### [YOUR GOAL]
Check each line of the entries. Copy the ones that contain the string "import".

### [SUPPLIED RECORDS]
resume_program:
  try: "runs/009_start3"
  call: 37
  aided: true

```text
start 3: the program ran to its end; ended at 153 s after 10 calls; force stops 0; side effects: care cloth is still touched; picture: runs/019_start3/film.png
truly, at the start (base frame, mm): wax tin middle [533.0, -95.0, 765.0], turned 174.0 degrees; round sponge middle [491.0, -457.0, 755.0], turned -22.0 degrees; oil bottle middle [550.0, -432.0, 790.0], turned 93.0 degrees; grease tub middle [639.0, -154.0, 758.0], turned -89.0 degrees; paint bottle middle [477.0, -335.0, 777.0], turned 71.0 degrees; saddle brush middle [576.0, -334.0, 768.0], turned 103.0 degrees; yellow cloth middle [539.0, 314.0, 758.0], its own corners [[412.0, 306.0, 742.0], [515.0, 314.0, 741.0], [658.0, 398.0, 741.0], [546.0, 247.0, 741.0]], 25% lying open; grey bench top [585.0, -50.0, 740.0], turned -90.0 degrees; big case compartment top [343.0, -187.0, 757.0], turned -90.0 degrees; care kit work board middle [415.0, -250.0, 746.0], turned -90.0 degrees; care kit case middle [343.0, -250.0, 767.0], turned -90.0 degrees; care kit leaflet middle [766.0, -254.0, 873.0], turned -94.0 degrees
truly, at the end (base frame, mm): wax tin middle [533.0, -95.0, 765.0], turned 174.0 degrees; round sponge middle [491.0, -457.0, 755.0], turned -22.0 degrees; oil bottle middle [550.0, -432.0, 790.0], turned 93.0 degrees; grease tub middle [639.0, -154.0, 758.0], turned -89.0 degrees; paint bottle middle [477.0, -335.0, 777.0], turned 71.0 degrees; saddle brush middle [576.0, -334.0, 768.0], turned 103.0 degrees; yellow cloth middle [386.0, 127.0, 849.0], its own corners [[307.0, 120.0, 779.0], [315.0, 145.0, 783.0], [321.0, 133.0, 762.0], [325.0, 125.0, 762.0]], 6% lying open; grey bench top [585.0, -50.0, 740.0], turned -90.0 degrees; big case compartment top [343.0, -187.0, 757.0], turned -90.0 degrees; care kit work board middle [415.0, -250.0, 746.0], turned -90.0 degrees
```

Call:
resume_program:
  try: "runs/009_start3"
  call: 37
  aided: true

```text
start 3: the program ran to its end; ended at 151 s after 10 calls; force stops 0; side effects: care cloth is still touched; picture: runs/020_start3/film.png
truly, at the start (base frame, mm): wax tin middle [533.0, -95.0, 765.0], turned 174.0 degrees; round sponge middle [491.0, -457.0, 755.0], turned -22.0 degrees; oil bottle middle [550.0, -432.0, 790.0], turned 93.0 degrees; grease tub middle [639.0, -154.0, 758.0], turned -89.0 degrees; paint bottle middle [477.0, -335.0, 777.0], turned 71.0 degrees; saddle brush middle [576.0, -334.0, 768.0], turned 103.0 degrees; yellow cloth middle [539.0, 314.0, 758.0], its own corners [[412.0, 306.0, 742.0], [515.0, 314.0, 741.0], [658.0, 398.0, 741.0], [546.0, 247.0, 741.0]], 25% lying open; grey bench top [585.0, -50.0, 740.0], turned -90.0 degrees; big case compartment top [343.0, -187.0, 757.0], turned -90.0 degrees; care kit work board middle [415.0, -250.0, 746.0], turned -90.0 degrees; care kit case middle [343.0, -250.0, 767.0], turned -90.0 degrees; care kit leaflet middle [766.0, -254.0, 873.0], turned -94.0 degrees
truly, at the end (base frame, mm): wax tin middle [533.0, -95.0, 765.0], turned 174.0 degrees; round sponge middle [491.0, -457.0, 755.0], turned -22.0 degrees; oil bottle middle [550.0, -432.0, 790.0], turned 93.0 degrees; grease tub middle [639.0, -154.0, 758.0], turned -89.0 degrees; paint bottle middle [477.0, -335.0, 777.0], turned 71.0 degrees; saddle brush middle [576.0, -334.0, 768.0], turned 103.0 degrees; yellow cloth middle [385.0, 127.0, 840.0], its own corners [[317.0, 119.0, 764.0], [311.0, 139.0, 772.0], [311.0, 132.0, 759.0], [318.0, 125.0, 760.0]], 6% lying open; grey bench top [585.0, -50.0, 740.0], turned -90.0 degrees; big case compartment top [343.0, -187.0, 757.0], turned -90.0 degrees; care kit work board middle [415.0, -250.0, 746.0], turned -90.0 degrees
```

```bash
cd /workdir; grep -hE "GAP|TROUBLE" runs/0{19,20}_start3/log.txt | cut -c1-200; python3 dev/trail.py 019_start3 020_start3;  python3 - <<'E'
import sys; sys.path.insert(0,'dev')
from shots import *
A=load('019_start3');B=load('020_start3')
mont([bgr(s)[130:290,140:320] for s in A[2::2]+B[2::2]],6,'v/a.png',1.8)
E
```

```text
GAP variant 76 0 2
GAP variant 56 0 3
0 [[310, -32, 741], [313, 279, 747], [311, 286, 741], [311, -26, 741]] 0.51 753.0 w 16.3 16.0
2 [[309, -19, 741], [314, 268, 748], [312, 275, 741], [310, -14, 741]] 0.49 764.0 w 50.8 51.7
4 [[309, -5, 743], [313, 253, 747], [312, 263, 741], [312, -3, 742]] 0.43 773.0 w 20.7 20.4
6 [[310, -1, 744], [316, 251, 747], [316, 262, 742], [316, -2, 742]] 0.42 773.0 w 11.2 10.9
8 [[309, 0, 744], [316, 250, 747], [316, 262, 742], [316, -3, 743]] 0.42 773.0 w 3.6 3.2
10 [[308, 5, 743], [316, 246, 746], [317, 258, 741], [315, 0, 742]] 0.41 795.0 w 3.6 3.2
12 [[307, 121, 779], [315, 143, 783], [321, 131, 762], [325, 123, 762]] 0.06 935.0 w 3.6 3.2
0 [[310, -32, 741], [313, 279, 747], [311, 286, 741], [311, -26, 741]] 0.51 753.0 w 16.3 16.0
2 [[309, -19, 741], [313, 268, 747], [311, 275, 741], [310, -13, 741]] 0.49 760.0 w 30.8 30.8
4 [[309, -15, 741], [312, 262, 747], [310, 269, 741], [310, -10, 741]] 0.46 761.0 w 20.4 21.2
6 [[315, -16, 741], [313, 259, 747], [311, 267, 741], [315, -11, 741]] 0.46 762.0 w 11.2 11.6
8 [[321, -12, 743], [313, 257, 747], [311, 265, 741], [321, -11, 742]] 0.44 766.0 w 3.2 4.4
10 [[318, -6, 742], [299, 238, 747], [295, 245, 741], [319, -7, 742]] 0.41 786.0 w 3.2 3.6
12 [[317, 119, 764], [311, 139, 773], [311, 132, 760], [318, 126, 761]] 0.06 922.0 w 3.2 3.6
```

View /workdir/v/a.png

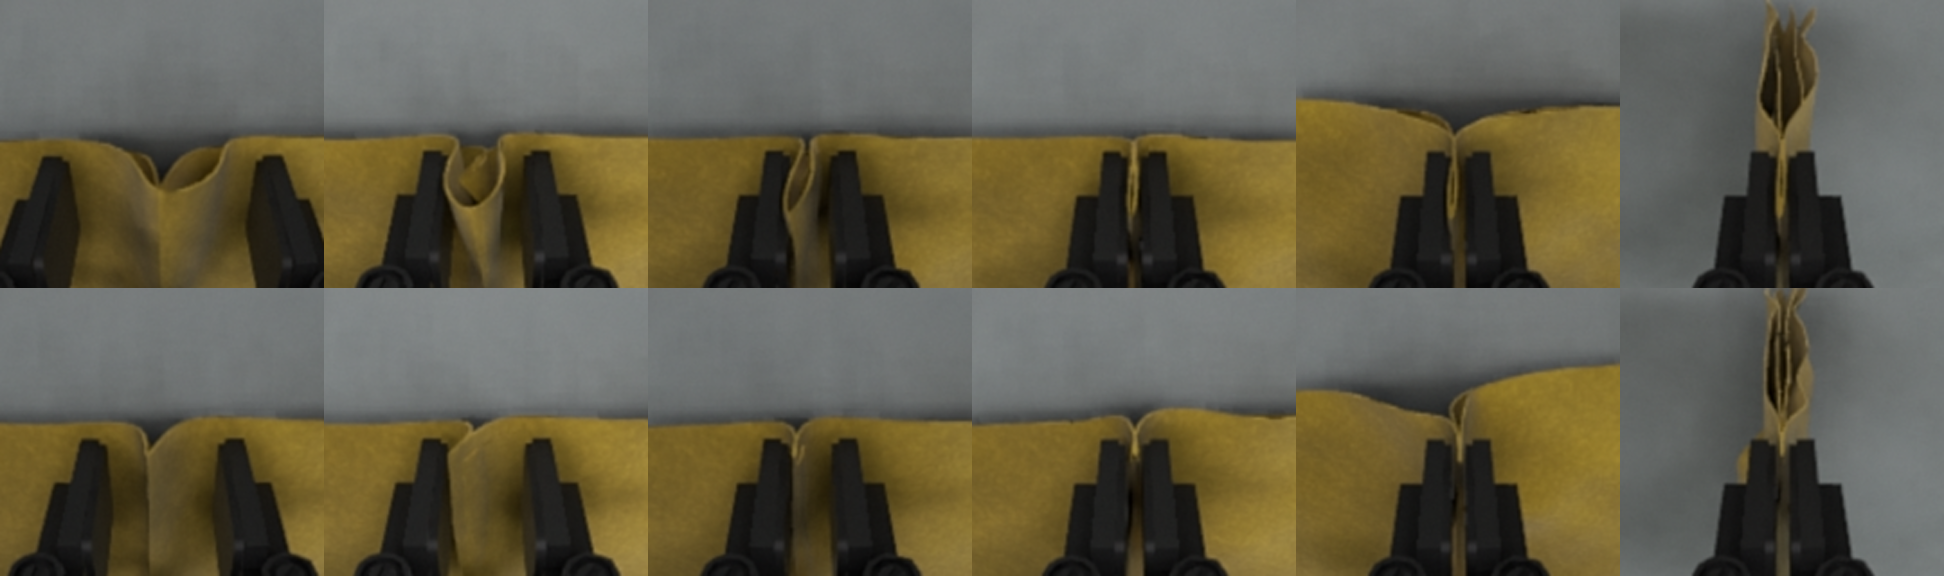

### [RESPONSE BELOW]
import sys; sys.path.insert(0,'dev')
from shots import *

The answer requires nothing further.